Come evitare che il problema si ripresenti
Controlla il manometro una o due volte durante la stagione fredda, sempre distinguendo tra impianto freddo e impianto appena utilizzato. Una variazione moderata con l’aumento della temperatura è normale; un salto rapido verso 3-4 bar non lo è.
- Verifica che il rubinetto di carico sia chiuso dopo ogni rabbocco.
- Non aggiungere acqua solo perché la lancetta oscilla leggermente durante il funzionamento.
- Fai controllare il vaso di espansione durante la manutenzione periodica.

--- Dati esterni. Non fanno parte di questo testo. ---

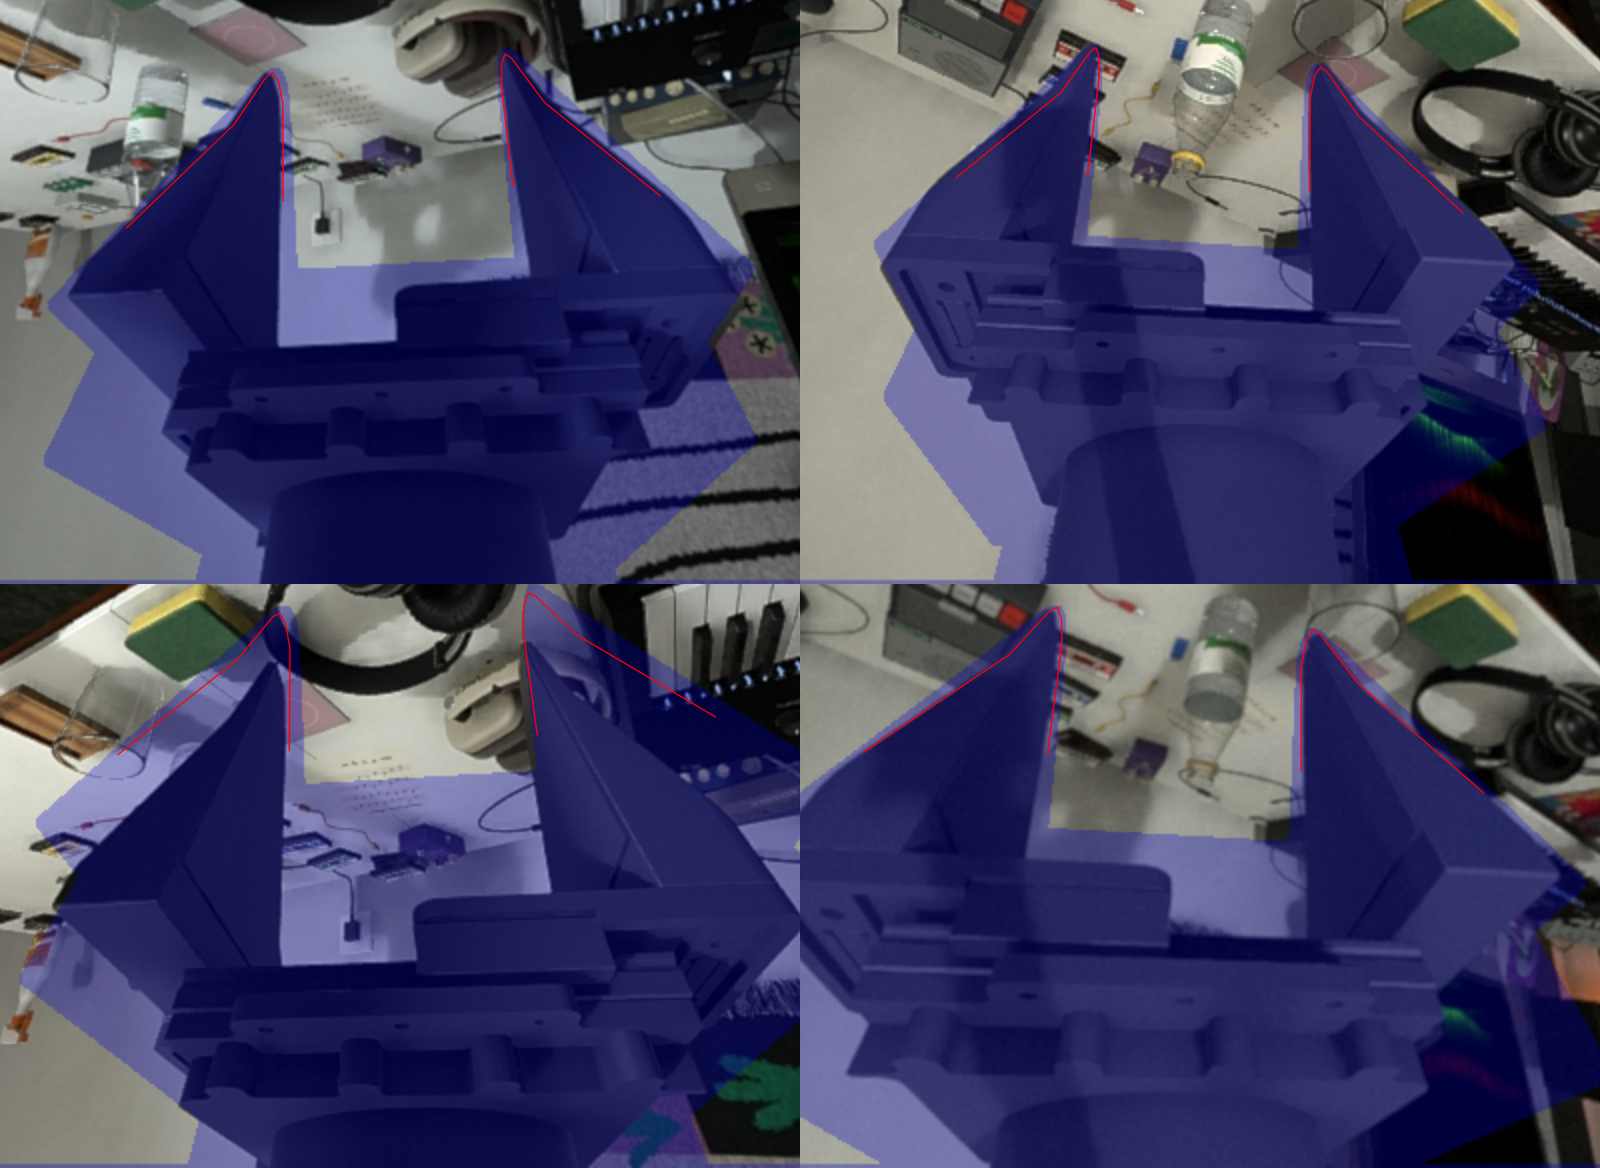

- Osserva il tubo della valvola di sicurezza per individuare gocciolamenti.
- Segnala al tecnico se la pressione cala spesso, perché anche un problema di pressione bassa può essere collegato allo stesso guasto.
Un impianto con termosifoni sporchi o pieno d’aria può funzionare male, ma non ogni problema di circolazione spiega una lettura di 4 bar. Sfiatare i radiatori ha senso quando c’è aria e il produttore lo prevede, mentre non deve diventare una soluzione automatica per qualsiasi anomalia del manometro.
La regola pratica da ricordare davanti a 4 bar
Con la caldaia fredda, il riferimento usuale è circa 1-1,5 bar, ma il manuale del modello resta l’autorità principale. Una lettura di 4 bar richiede di interrompere il riscaldamento, controllare il rubinetto di carico e ridurre la pressione soltanto con una procedura sicura e prevista.
Se il valore risale, compare acqua sotto la caldaia o interviene la valvola di sicurezza, non insistere con rabbocchi e sfiati ripetuti. In questi casi la pressione elevata è il sintomo di un componente da verificare, e una diagnosi corretta protegge sia l’impianto sia il portafoglio da riparazioni ripetute.